Itaúsa: A Itaúsa é uma holding no qual a sua principal controlada é o Itaú Unibanco (mais de 90%). Trata-se do maior banco privado no Brasil, que apresenta lucros crescentes e indicadores bastante interessantes no atual momento. A Companhia é conhecida, historicamente, por ser uma excelente distribuidora de proventos. Além disso, ela é negociada com desconto em relação às controladas. Isso faz com que o dividend yield (relação entre proventos distribuídos e preços) da Itaúsa seja elevado. Agora em fevereiro devemos observar a declaração de pagamento de proventos adicionais. A Itaúsa é uma empresa bastante estável e constante. Ela vem diversificando a composição da sua carteira de investimentos, como a recente aquisição da Liquigás, em conjunto com a Copagaz e a Nacional Gás Butano.

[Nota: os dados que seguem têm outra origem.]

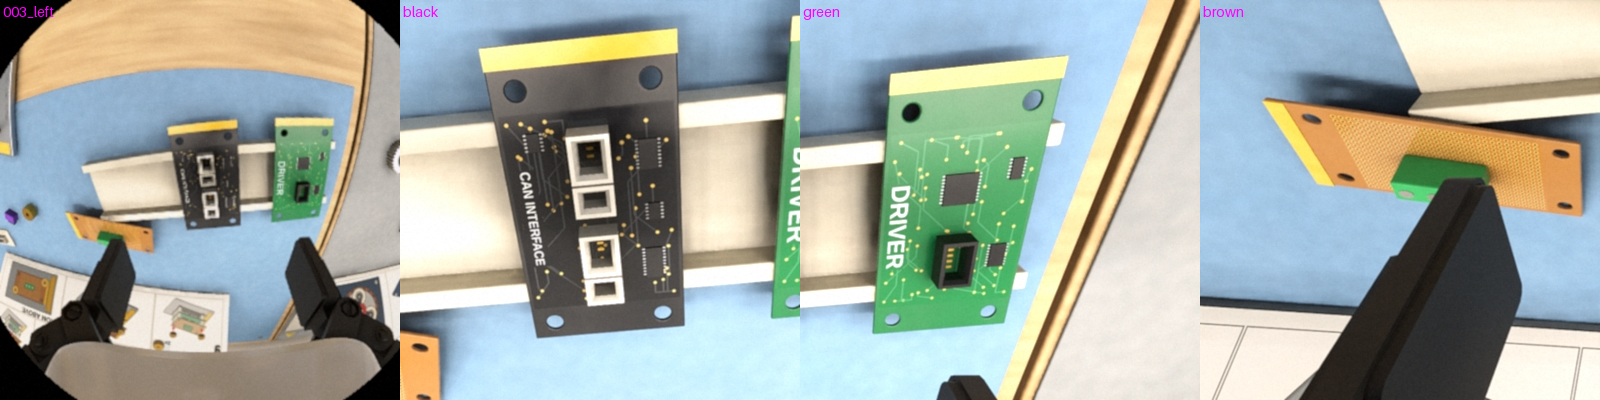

Taesa: A Companhia mostra consistência nos resultados, com previsibilidade de receita por conta de seus contratos de concessão com vencimentos longos. A Empresa se mostra preparada para possíveis investimentos em 2020. Já havia anunciado investir R$1,8 bilhão na construção de alguns empreendimentos neste ano, o que pode impulsionar fluxo mais comprador para o ativo.

Yduqs: A Yduqs (YDUQ3) tem como foco o crescimento do negócio de maneira flexível, através do fechamento de acordos que atendam a diferentes mercados. Isso já vem se refletindo no preço de suas ações, que negociam em patamares cada vez mais altos. O Aumento da capitalização e da base de alunos deve refletir nos resultados futuros do grupo. A Yduqs anunciou a compra das operações do grupo Adtalem aqui no Brasil, assumindo o portfólio do grupo americano. Assim, ela passa a contar com mais dez instituições de ensino superior, como, por exemplo, o IBMEC.